Путь наверх у Моргана был прямой, как палаш, – из рабства на Барбадосе, куда его продали в юности, в шайку пирата Э. Мансфилда на Ямайке. Помогли кулаки, бесстрашие и эта самая жестокость. Награбив испанского добра и выиграв в карты у коллег, Генри вскладчину с друзьями купил корабль. Его выбрали капитаном, и не ошиблись – каждый поход к берегам Испанской Америки приносил много наживы. Поскольку половину награбленного пираты по закону отдавали губернатору острова Т. Модифорду, а тот переправлял «доход» (за вычетом на личные нужды) в Лондон, Морган числился на хорошем счету у властей всех уровней и вполне заслуженно получил в 1662 г. лицензию на разбой – каперское свидетельство, позволившее ему открыто грабить испанские суда. Немало посодействовал Генри в начале 1660-х гг. его двоюродный кузен, тогдашний адмирал флота флибустьеров Э. Морган.
После внезапной смерти Мансфилда в 1668 г. от отравления (говорят, не без участия Генри) Морган вступил в законные права главаря буканьеров. К тому времени возле адмирала сколотилась пиратская флотилия, с которой грех было не совершать набеги даже на укрепленные испанские (вражеские!) города. Морган был прагматик – грабеж на суше оставлял разбойникам всю добычу, т. к. не надо было делиться с королем.
В конце 1660-х гг. разбойники с благословения Модифорда разграбили несколько испанских городов – Пуэрто-дель-Принсипе на Кубе, Маракайбо в Венесуэле и т. д. Штурмуя один из фортов порта Пуэрто-Бельо (Панама), пираты «использовали живой щит из испанских монахов, стариков и женщин». Они особо не церемонились с испанцами и индейцами, выбивая из них деньги до последнего песо. У А. Эксквемелина в его книге «Пираты Америки» можно найти много описаний бесчинств пиратов над пленными.
Генри Морган. Гравюра XVIII в.
«Как обычно, их стали терзать, пытаясь узнать, куда скрылось население города (Маракайбо. – В.Л.). Одних просто истязали и били; другим устраивали пытки святого Андрея, загоняя горящие фитили между пальцами рук и ног; третьим завязывали веревку вокруг шеи так, что глаза у них вылезали на лоб и становились словно куриные яйца. Кто вообще не желал говорить, того забивали до смерти. Ни один из несчастных не избежал своей участи. Пытки продолжались три недели».

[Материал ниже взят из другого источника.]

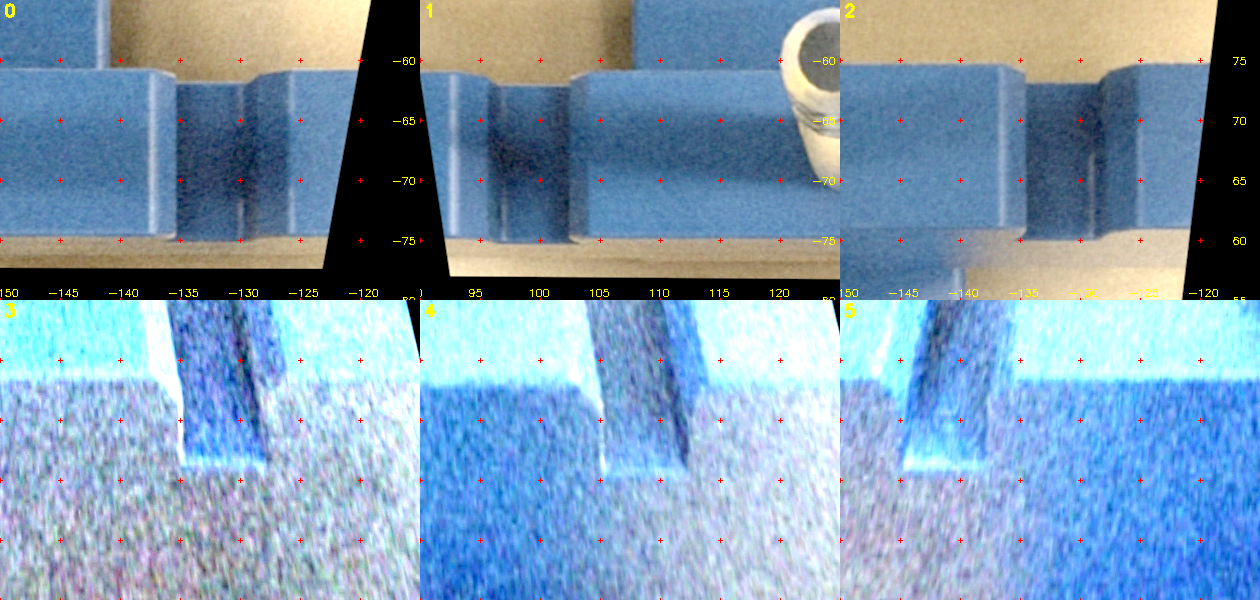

Мадрид потребовал от Лондона наказать разбойников, но Адмиралтейство, разобравшись в подвигах Моргана, заключило, что добыча каперов «является их законным призом».
Дальше – больше. В январе 1671 г. эскадра Моргана (36 английских и французских кораблей, 32 каноэ, свыше 3 тыс. буканьеров), получив «благословение» у губернатора Ямайки, направилась на прекрасно укрепленную Панаму с 3000-тысячным гарнизоном. Панама служила перевалочной базой при транзите награбленных испанцами в Перу драгоценностей и золота инков.
Пираты захватили город, перебили защитников, разграбили и дотла сожгли город, из которого вывезли (по разным источникам) от 57 до 200 «мулов, нагруженных золотом, серебром, драгоценными камнями и разнообразными товарами стоимостью 6 млн крон», а также вывели «много пленных для продажи в рабство».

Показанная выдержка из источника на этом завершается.